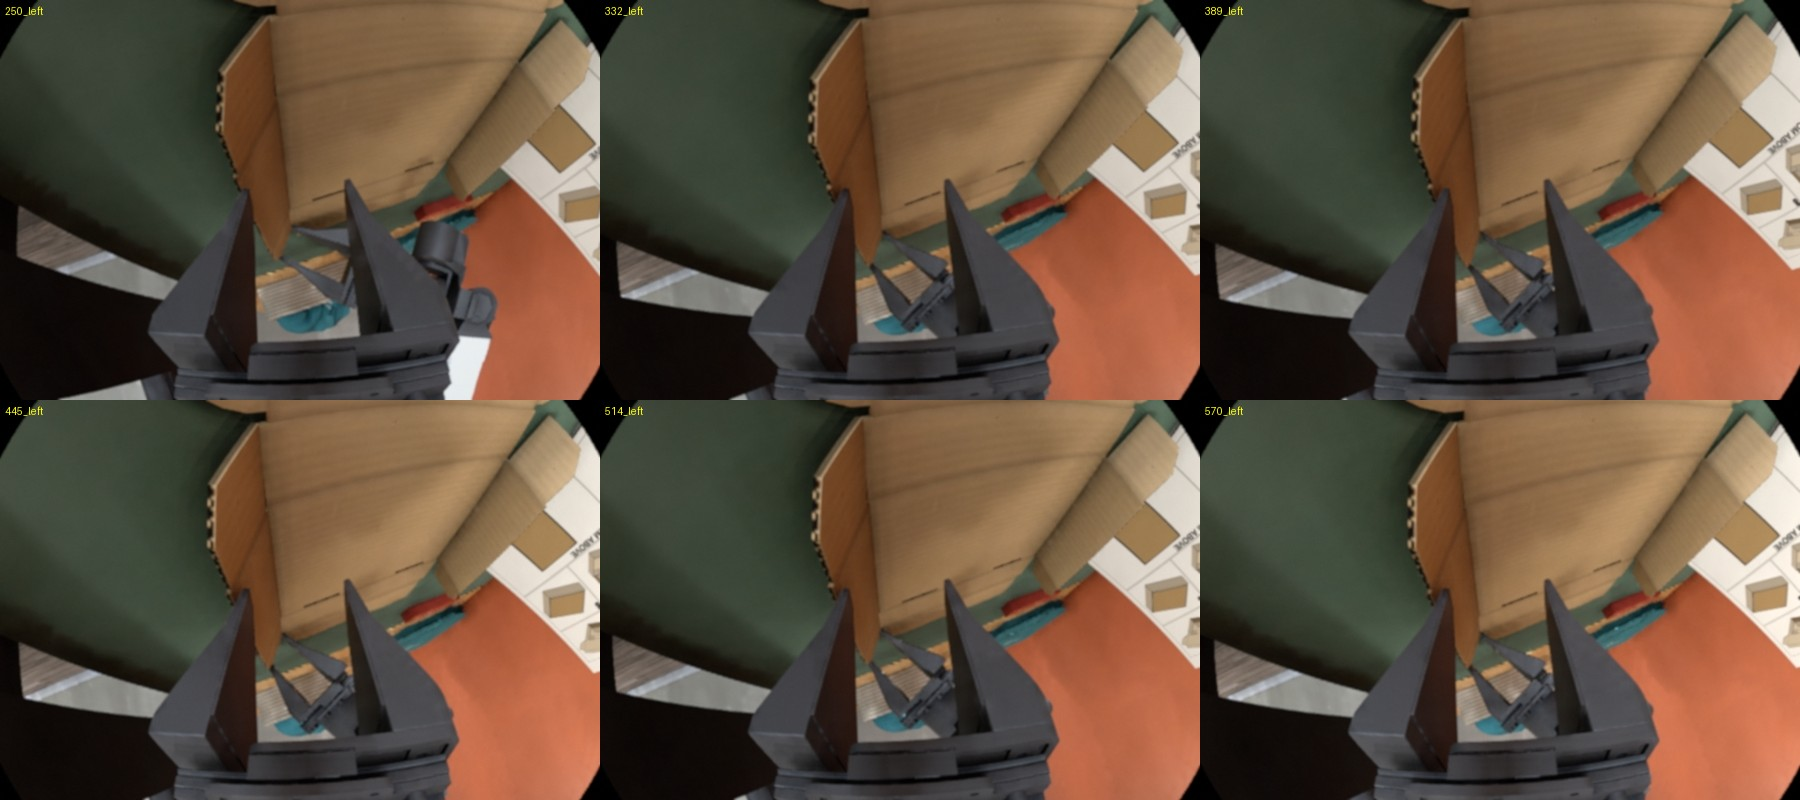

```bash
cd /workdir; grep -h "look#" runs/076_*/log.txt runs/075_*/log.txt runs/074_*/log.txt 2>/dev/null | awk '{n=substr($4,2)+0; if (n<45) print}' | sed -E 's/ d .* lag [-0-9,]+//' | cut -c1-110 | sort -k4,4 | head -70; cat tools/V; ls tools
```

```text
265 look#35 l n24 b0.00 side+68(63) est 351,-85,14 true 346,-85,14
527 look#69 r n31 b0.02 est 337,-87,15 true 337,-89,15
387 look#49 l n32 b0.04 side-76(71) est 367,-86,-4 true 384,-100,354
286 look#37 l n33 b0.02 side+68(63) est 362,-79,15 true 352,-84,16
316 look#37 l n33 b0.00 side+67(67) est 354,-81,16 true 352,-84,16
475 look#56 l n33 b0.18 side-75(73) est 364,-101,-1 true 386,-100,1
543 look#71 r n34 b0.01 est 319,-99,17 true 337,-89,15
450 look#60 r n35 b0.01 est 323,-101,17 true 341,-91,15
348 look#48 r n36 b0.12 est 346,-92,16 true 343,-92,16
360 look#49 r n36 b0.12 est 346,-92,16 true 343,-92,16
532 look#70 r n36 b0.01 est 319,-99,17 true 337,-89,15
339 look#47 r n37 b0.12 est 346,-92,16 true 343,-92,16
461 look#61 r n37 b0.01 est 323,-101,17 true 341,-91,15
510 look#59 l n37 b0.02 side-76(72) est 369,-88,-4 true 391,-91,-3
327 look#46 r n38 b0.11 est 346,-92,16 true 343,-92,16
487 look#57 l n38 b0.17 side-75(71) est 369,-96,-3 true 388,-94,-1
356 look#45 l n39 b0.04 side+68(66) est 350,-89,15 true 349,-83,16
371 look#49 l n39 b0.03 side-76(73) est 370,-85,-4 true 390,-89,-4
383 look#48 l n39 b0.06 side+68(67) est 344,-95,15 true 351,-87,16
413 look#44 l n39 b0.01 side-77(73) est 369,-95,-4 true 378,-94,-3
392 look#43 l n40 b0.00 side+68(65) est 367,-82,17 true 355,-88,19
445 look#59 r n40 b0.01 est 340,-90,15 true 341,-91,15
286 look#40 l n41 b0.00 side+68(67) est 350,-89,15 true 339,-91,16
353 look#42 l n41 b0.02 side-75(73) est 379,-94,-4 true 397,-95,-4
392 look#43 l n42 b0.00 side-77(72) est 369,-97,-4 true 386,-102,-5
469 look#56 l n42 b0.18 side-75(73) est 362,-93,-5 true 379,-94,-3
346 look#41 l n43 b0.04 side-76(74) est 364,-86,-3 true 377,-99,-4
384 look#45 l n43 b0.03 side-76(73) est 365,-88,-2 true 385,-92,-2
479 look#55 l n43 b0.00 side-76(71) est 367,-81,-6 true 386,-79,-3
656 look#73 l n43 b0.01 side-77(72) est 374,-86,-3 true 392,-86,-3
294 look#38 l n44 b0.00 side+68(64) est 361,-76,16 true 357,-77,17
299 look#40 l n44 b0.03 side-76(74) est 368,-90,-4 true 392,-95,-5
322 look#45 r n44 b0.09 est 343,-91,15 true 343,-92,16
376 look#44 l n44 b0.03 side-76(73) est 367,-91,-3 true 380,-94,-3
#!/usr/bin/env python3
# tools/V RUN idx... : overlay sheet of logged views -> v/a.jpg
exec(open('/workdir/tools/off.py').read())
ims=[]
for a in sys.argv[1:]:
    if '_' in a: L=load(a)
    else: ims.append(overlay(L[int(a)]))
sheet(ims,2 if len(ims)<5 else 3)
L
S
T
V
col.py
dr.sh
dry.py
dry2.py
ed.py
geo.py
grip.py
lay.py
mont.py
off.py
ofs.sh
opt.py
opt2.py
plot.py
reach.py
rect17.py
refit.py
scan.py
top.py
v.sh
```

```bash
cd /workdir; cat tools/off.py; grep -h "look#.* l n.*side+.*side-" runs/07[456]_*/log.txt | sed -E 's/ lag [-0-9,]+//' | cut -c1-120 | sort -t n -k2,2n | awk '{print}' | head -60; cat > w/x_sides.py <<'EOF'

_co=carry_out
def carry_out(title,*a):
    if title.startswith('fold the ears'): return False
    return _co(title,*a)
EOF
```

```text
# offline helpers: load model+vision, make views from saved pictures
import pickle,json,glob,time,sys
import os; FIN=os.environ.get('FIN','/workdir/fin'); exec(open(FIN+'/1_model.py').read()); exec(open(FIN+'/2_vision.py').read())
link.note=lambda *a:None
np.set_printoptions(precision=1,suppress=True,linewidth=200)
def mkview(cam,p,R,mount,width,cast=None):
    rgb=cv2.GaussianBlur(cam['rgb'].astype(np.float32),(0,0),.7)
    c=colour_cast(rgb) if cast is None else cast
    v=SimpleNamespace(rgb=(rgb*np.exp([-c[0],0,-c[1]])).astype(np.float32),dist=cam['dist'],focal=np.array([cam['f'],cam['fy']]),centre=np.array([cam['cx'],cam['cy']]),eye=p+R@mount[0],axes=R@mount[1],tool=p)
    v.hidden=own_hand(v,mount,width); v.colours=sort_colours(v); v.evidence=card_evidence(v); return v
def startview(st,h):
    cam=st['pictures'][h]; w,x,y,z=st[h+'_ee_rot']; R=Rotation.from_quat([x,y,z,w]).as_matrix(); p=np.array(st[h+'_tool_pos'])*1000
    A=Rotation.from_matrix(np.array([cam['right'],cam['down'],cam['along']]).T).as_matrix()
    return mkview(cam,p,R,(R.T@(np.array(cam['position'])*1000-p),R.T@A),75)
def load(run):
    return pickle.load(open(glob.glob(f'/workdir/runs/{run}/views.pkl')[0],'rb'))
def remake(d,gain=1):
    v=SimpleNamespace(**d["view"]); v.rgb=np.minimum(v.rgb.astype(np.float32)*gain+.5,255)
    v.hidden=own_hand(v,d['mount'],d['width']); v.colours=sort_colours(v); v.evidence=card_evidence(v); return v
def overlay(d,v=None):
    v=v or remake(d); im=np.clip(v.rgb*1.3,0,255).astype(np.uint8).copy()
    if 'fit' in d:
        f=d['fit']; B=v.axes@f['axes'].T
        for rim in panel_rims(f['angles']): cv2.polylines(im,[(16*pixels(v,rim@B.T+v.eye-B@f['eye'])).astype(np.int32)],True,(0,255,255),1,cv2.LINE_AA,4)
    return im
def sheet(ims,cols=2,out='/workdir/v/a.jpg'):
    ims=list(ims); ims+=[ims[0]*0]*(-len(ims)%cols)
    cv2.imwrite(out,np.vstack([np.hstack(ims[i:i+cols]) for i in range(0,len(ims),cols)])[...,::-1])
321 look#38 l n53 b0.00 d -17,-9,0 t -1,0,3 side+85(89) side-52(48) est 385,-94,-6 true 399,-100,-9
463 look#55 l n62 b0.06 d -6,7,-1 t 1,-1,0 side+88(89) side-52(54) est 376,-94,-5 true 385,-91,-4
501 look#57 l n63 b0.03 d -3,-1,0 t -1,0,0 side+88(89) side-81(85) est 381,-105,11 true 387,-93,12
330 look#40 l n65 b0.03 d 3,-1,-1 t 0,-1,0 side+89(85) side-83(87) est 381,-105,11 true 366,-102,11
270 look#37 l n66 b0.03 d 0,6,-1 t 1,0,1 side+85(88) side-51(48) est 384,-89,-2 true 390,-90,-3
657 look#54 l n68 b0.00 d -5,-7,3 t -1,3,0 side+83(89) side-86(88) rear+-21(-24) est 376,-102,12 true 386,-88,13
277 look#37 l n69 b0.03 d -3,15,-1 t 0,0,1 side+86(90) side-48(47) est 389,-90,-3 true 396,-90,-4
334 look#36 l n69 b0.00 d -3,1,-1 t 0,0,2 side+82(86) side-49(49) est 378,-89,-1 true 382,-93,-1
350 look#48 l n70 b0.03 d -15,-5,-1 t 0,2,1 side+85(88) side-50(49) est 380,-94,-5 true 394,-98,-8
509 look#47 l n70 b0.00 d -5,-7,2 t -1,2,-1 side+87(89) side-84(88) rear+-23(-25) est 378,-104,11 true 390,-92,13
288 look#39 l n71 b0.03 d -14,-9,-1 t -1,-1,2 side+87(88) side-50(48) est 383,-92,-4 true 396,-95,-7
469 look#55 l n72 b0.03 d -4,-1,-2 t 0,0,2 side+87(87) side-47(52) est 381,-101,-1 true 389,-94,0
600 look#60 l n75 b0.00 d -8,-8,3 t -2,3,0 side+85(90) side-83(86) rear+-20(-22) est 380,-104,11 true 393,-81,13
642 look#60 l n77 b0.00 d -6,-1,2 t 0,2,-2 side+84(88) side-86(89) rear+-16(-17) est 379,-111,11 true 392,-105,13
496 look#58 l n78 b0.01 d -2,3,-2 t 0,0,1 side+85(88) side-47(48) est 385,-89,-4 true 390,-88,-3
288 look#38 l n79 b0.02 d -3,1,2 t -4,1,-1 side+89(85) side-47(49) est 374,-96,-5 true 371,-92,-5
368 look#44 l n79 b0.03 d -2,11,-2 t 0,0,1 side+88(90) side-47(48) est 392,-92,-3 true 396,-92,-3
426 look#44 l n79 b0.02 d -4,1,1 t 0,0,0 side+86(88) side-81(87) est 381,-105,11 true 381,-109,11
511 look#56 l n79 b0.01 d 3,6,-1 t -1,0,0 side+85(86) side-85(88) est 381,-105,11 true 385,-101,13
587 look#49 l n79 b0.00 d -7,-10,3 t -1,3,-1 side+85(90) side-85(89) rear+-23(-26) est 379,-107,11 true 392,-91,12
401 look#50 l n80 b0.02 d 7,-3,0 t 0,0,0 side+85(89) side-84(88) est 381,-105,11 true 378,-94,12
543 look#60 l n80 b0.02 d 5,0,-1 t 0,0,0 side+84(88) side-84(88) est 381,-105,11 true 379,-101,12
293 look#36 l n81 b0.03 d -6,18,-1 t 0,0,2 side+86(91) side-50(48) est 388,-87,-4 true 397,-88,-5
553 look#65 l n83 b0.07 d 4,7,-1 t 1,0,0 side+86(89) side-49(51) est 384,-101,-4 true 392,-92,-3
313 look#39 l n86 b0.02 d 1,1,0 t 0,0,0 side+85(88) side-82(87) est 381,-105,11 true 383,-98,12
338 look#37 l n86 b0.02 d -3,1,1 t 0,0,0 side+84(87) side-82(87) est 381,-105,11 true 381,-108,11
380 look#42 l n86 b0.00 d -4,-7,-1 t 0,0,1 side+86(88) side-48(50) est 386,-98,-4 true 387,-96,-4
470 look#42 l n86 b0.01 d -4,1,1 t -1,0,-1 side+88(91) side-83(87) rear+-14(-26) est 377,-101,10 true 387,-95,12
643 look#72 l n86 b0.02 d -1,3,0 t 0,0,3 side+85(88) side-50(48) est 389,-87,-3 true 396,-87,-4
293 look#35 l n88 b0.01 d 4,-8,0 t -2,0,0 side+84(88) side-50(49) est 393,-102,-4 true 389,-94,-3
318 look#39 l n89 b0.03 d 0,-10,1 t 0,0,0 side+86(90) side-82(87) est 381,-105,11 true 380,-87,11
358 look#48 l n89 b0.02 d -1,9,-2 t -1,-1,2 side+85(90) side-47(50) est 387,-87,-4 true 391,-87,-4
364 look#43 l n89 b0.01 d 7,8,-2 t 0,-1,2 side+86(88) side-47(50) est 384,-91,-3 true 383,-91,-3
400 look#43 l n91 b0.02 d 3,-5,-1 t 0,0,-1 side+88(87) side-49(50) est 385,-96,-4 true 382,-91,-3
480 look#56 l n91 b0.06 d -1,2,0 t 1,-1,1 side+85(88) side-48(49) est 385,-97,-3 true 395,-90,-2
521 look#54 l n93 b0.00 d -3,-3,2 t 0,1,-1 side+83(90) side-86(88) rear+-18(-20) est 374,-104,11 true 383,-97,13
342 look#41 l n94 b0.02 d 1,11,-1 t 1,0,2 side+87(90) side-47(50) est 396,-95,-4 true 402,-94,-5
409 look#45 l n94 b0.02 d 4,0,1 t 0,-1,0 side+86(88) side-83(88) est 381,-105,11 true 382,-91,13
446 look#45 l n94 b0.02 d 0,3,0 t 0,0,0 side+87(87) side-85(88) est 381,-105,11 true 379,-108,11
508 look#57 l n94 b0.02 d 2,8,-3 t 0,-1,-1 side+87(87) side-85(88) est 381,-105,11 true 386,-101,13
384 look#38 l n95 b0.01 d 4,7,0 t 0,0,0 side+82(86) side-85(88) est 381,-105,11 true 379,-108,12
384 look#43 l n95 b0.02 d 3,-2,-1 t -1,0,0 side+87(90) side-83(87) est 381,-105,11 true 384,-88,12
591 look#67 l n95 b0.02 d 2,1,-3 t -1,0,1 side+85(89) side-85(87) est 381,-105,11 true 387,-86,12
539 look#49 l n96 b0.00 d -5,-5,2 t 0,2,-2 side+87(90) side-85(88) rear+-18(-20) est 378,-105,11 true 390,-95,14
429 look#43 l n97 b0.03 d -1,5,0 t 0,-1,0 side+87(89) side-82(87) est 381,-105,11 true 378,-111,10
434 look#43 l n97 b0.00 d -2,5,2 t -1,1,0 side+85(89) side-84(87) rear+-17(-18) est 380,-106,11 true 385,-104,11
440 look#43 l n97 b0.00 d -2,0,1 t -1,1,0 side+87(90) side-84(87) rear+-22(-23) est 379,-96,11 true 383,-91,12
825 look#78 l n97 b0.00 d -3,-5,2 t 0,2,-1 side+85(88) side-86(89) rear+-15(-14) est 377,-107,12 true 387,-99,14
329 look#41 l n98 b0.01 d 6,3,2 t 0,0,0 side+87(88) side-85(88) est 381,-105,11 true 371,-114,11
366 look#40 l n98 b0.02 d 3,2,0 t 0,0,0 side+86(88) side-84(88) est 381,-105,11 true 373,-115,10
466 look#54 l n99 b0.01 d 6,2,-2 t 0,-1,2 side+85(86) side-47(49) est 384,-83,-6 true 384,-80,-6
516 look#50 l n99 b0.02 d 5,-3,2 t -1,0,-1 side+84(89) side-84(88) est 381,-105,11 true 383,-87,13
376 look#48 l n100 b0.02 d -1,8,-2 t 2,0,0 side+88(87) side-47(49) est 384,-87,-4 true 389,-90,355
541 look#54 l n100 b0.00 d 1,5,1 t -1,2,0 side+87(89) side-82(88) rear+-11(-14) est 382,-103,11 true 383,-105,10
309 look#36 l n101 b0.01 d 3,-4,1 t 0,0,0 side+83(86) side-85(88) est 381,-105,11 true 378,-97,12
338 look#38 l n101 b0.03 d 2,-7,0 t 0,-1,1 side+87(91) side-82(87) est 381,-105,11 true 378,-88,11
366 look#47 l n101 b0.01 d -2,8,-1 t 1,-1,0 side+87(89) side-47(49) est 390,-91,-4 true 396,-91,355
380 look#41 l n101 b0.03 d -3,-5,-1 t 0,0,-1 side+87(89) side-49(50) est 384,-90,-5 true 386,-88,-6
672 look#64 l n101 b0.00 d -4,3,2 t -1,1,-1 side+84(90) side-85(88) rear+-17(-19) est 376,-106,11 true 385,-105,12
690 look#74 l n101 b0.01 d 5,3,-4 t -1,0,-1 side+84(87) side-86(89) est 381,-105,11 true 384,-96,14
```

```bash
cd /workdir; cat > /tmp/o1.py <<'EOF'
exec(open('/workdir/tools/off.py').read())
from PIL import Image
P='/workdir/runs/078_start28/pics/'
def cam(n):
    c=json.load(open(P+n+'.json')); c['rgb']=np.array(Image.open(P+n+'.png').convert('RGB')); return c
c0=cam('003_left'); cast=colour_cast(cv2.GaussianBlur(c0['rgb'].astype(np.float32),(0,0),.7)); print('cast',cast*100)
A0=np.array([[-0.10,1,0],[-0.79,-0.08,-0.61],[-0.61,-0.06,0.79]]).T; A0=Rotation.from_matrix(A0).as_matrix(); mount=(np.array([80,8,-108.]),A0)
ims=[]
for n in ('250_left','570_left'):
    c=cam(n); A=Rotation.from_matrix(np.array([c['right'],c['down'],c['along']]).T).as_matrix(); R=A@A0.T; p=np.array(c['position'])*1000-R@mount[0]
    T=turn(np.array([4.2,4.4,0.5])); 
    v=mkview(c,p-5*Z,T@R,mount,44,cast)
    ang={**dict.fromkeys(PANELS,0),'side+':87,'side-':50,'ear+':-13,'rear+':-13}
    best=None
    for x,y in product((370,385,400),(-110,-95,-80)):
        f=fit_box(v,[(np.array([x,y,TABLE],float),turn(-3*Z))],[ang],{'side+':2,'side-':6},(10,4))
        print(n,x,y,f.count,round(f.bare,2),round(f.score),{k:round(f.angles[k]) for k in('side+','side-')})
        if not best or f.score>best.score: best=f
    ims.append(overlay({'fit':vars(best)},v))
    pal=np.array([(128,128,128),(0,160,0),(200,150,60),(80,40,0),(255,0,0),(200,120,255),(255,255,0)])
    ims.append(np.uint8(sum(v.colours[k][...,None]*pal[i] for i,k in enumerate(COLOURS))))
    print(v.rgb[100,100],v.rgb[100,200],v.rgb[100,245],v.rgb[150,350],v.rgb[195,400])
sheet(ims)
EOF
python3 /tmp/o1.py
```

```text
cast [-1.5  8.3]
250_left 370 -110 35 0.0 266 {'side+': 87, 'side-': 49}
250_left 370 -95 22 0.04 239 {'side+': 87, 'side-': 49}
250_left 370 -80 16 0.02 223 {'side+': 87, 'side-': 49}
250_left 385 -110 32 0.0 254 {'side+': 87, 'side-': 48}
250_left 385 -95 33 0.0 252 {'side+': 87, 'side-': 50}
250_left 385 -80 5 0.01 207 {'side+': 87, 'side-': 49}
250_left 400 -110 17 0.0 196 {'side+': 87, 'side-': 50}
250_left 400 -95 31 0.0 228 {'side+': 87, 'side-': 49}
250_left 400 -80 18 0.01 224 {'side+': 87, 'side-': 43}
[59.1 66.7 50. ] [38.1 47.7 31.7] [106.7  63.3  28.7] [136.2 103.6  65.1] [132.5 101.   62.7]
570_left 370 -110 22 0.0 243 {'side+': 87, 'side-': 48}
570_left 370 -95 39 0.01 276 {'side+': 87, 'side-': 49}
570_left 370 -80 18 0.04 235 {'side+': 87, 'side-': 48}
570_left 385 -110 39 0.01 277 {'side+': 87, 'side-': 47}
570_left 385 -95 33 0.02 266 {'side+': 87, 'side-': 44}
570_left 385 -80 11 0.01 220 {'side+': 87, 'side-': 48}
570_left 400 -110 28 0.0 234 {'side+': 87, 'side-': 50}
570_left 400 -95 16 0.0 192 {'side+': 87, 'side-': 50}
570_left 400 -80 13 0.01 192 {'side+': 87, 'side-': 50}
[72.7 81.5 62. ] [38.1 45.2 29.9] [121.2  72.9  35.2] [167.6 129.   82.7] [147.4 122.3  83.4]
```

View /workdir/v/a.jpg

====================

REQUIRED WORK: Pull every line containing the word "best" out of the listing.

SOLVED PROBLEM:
    best=None
        if not best or f.score>best.score: best=f
    ims.append(overlay({'fit':vars(best)},v))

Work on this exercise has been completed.